Loading Required Libraries

library(ggplot2)
library(NLP)
library(tm)
library(ngram)
library(RColorBrewer)
library(corpus)
library(stringi)
library(wordcloud)
library(RWeka)
options(mc.cores=1)

Sizes of the given data sets

bdata<-(file.info("C:/Users/nirma/Documents/Coursera/Data Science/Data Science Capstone/final/en_US/en_US.blogs.txt")$size)/1024/1024
tdata<-(file.info("C:/Users/nirma/Documents/Coursera/Data Science/Data Science Capstone/final/en_US/en_US.twitter.txt")$size)/1024/1024
ndata<-(file.info("C:/Users/nirma/Documents/Coursera/Data Science/Data Science Capstone/final/en_US/en_US.news.txt")$size)/1024/1024

sprintf("The en_US.blogs.txt file is: %s Megabytes", bdata)
## [1] "The en_US.blogs.txt file is: 200.424207687378 Megabytes"
sprintf("The en_US.twitter.txt file is: %s Megabytes", tdata)
## [1] "The en_US.twitter.txt file is: 159.364068984985 Megabytes"
sprintf("The en_US.news.txt file is: %s Megabytes", ndata)
## [1] "The en_US.news.txt file is: 196.277512550354 Megabytes"

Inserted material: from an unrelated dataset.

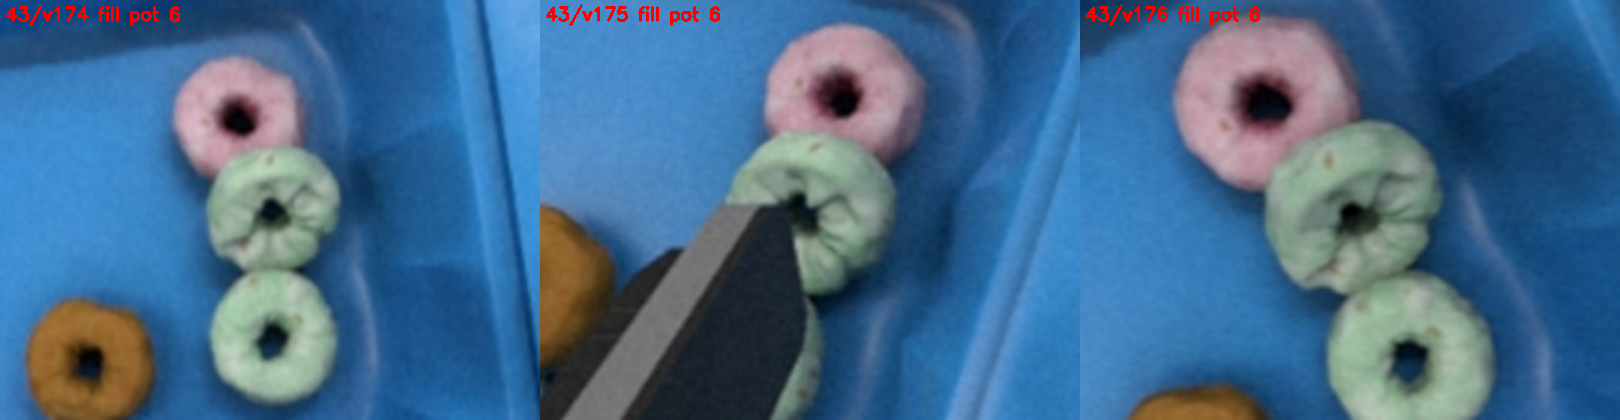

Number of lines in the given data sets

twitterdata<-file("C:/Users/nirma/Documents/Coursera/Data Science/Data Science Capstone/final/en_US/en_US.twitter.txt", open="rb")
total_lines<- 0L 
while(length(chunk<-readBin(twitterdata,"raw", 65536))>0){
  total_lines<-total_lines+sum(chunk==as.raw(10L))
}
close(twitterdata)

blogsdata<-file("C:/Users/nirma/Documents/Coursera/Data Science/Data Science Capstone/final/en_US/en_US.blogs.txt", open="rb")
total_lines0<-0L
while(length(chunk<-readBin(blogsdata,"raw", 65536))>0){
  total_lines0<-total_lines0+sum(chunk==as.raw(10L))
}
close(blogsdata)

newsdata<-file("C:/Users/nirma/Documents/Coursera/Data Science/Data Science Capstone/final/en_US/en_US.news.txt", open="rb")
total_lines1<-0L
while(length(chunk<-readBin(newsdata,"raw", 65536))>0){
  total_lines1<-total_lines1+sum(chunk==as.raw(10L))
}
close(newsdata)

sprintf("The en_US.twitter.txt file has: %s Lines", total_lines)
## [1] "The en_US.twitter.txt file has: 2360148 Lines"
sprintf("The en_US.blogs.txt file has: %s Lines", total_lines0)
## [1] "The en_US.blogs.txt file has: 899288 Lines"
sprintf("The en_US.news.txt file has: %s Lines", total_lines1)
## [1] "The en_US.news.txt file has: 1010242 Lines"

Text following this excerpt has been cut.